A Watery World
Updated: Apr 27, 2022
By the King Under the Sea
The King Under the Sea looks a bit like a Kelpie. He is an elemental and like the other water elementals works for the planet, but only in the watery part of the world. They help us out enormously by cleaning and dispersing the toxins we pour into the oceans. Imagine if someone routinely parked a space ship over our heads and flushed their toilets out onto the planet. Someone would end up doing the cleaning.
The King orchestrates the other elementals, and directs resources so they are best used. On dry ground we may call him the boss, but under the water he is the being best suited for organising the others. He is not considered higher in rank than anyone else. Again, think of a colour wheel – one colour does not outrank another; they are just different.
Greetings! I do not usually have much to do with you who live on dry land, but many of you have noticed that your land is not so dry right now. In the UK it is running with rainwater, in the US it is piled high with frozen water. All is part of my realm; my fingerprints are in every drop of water. Where there is drought, as in the Napa Valley of California, the balance of water has shifted. It is a fluid, ever-moving element.
Dry land has been very static of recent years, and it is as if you think nothing will ever change the boundaries between the land and sea. There is more than a trace of the laws of property about this: humans feel they own parcels of land up to the beaches and that is the end of the story.
5,000 years ago the land of Dogger between the Netherlands and eastern England was a hunting ground. There are maritime archaeological digs in the villages drowned under the Channel. Bodiam and Harlech Castles were on the coastlines, but are now miles inland. The water of the world is not static, and not under your control. The best way to meet it is to be as flexible as it is. Water can’t be pinned to one level.

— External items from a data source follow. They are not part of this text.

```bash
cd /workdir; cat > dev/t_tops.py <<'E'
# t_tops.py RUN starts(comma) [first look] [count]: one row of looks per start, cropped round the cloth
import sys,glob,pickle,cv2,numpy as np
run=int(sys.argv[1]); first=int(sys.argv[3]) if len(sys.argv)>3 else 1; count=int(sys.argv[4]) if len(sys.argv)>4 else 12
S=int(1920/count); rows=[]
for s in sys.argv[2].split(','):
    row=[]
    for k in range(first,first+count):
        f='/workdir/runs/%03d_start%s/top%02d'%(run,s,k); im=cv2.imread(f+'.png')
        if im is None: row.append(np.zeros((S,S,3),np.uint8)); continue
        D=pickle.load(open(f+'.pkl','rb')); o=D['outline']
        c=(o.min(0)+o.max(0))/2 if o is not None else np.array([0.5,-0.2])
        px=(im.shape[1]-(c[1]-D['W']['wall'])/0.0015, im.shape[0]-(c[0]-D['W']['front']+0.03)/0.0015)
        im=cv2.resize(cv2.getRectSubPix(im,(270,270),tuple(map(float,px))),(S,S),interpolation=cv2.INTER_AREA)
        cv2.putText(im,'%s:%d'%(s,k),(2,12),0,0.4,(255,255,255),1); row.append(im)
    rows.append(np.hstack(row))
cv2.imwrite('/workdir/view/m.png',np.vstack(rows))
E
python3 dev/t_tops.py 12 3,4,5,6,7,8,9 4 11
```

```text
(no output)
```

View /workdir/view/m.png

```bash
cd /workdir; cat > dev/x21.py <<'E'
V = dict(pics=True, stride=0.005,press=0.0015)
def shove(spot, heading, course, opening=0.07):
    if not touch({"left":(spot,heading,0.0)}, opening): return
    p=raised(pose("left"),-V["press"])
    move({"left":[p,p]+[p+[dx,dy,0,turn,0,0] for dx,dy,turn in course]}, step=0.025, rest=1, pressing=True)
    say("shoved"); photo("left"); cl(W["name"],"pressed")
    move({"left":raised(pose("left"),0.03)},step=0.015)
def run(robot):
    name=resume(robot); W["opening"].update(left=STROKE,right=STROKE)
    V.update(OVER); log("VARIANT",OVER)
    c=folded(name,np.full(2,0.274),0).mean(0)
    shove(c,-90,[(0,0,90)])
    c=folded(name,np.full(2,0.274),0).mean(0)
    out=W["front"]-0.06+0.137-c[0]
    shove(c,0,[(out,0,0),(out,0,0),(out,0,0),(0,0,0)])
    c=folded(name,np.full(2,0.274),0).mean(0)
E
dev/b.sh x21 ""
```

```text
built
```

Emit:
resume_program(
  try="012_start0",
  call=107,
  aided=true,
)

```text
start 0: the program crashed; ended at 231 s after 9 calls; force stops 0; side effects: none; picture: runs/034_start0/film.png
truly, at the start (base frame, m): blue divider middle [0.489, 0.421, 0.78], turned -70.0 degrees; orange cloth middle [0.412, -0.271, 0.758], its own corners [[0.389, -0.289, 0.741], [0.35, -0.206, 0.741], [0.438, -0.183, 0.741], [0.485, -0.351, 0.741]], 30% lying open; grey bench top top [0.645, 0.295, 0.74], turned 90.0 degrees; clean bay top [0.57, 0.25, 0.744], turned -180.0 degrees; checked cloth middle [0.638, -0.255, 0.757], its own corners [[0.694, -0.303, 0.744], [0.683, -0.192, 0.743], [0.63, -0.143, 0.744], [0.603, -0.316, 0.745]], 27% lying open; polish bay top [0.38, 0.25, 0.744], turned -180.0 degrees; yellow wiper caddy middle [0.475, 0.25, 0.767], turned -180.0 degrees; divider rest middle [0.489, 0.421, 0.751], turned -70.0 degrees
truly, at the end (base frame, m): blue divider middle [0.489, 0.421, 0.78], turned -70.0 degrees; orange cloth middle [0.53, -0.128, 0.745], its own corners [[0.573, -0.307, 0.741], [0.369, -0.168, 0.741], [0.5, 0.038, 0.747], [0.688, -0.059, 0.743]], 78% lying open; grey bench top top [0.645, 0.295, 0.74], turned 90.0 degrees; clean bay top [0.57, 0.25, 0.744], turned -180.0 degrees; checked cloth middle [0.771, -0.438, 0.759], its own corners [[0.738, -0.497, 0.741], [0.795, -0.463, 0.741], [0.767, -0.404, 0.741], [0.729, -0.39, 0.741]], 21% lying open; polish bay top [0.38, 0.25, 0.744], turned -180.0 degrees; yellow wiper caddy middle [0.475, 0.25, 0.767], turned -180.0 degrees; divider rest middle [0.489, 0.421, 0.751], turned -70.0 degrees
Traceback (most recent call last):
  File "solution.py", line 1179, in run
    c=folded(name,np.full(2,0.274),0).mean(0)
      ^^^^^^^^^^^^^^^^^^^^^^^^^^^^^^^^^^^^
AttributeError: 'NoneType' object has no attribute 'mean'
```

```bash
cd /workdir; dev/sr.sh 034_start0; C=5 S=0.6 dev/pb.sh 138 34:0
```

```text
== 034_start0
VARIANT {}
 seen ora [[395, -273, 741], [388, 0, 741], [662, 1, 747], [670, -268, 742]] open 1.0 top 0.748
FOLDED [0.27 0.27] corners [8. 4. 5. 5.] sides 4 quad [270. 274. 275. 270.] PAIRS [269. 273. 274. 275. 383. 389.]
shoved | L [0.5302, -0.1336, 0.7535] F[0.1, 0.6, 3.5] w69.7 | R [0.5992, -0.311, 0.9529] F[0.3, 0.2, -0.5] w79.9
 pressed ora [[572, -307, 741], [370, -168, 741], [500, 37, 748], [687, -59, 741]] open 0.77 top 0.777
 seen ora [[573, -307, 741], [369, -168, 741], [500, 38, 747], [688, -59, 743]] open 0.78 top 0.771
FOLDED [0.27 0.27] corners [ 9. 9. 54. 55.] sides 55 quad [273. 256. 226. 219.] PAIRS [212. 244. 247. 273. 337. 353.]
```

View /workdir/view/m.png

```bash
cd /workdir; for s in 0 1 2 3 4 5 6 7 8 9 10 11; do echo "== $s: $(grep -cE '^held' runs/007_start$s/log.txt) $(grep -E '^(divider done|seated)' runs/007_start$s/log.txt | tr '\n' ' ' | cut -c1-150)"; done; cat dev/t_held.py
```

I see a world where the boundaries between land and sea return to being much less fixed in place, where what has become rigid releases its hold and begins to move. Maybe one year it will be dry land, and another under water. In the UK you had marshy valleys that are presently drained, particularly in Scotland. It was easier to row across the middle than travel around the ends of the lochs. Coastlines move and move with the wave action. You cannot hold back the sea or the rain, it is part of the Earth and beyond your control. We feel we have been shut out of parts of the Earth where we once lived, and we are ready to rediscover these areas. Every bit of the Earth is different from the piece next to it, and we’ve missed living with some of the dry areas.